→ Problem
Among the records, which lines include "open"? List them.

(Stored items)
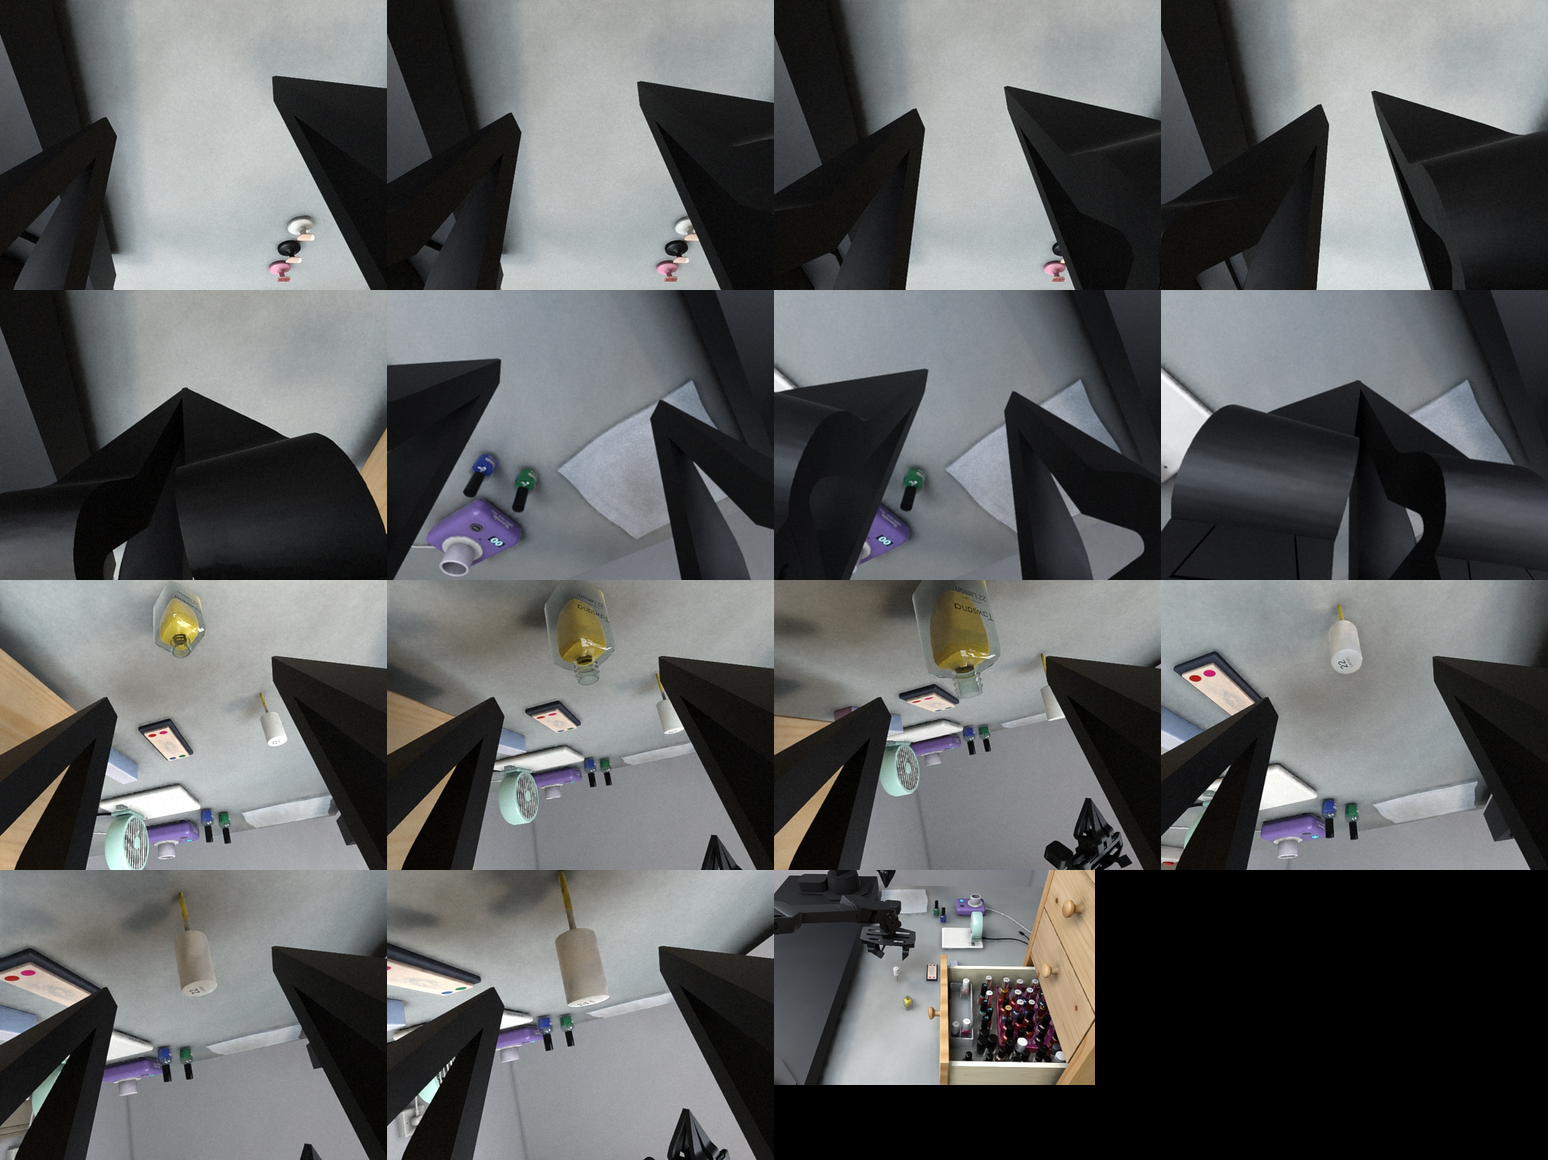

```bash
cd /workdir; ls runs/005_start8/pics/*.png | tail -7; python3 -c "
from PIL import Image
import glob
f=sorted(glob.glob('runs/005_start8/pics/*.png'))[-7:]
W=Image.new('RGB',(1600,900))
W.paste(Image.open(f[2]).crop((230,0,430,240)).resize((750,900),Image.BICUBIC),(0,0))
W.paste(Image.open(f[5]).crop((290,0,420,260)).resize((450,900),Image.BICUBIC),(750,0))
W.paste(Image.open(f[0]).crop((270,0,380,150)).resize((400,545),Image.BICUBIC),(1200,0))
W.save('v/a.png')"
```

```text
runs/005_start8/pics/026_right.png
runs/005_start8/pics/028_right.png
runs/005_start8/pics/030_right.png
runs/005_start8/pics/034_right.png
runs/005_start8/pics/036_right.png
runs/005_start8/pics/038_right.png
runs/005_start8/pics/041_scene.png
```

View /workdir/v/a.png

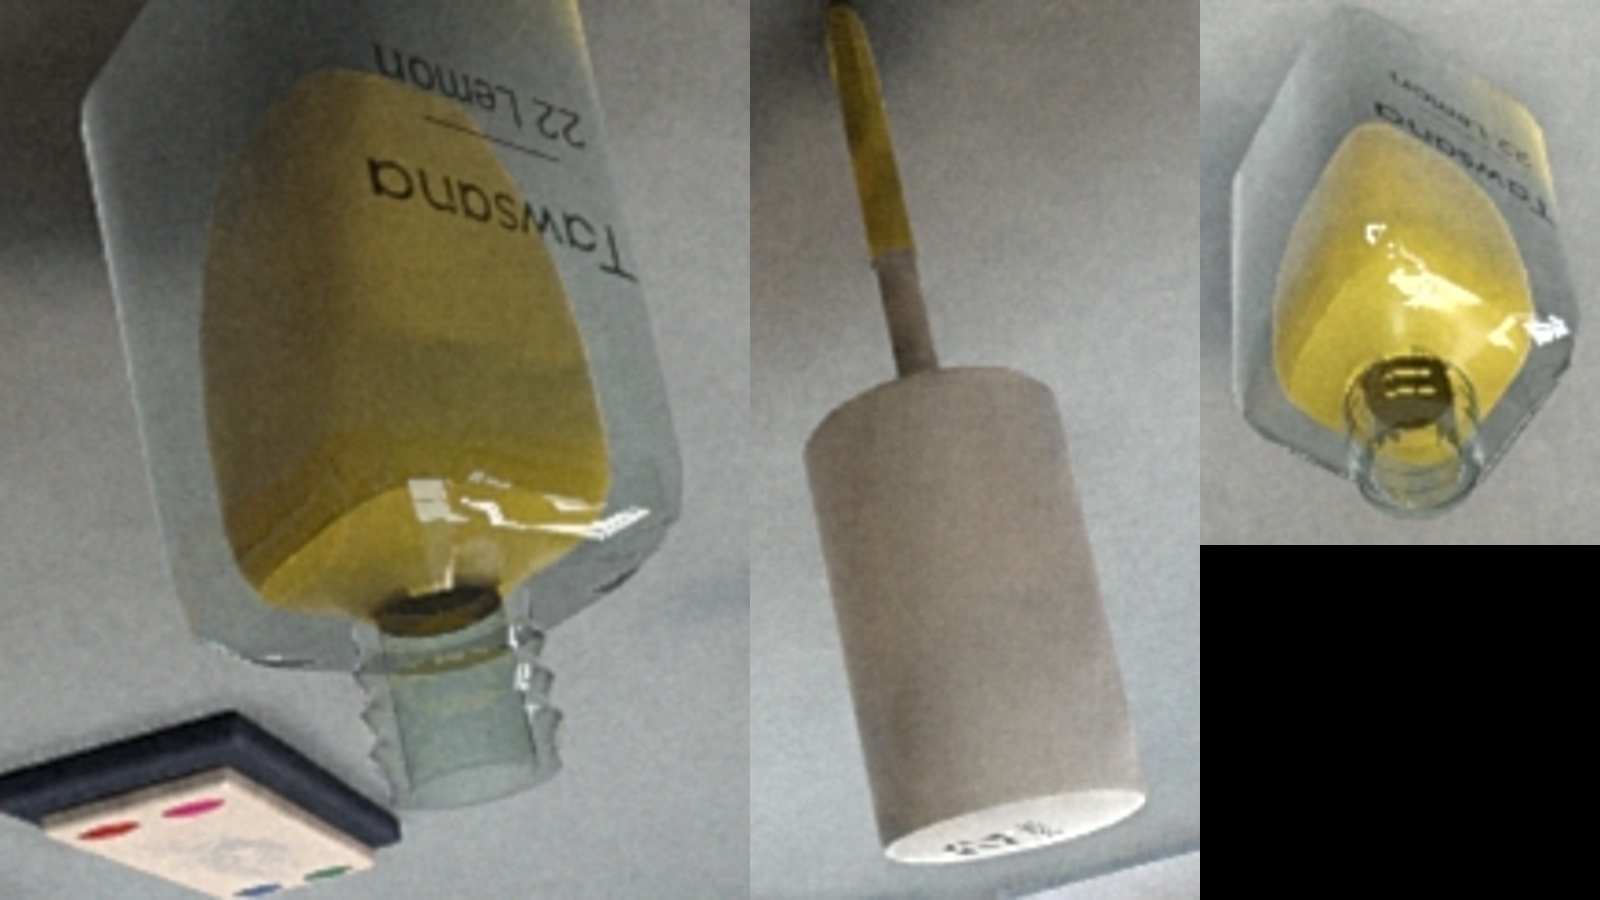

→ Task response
W.paste(Image.open(f[2]).crop((230,0,430,240)).resize((750,900),Image.BICUBIC),(0,0))
W.paste(Image.open(f[5]).crop((290,0,420,260)).resize((450,900),Image.BICUBIC),(750,0))
W.paste(Image.open(f[0]).crop((270,0,380,150)).resize((400,545),Image.BICUBIC),(1200,0))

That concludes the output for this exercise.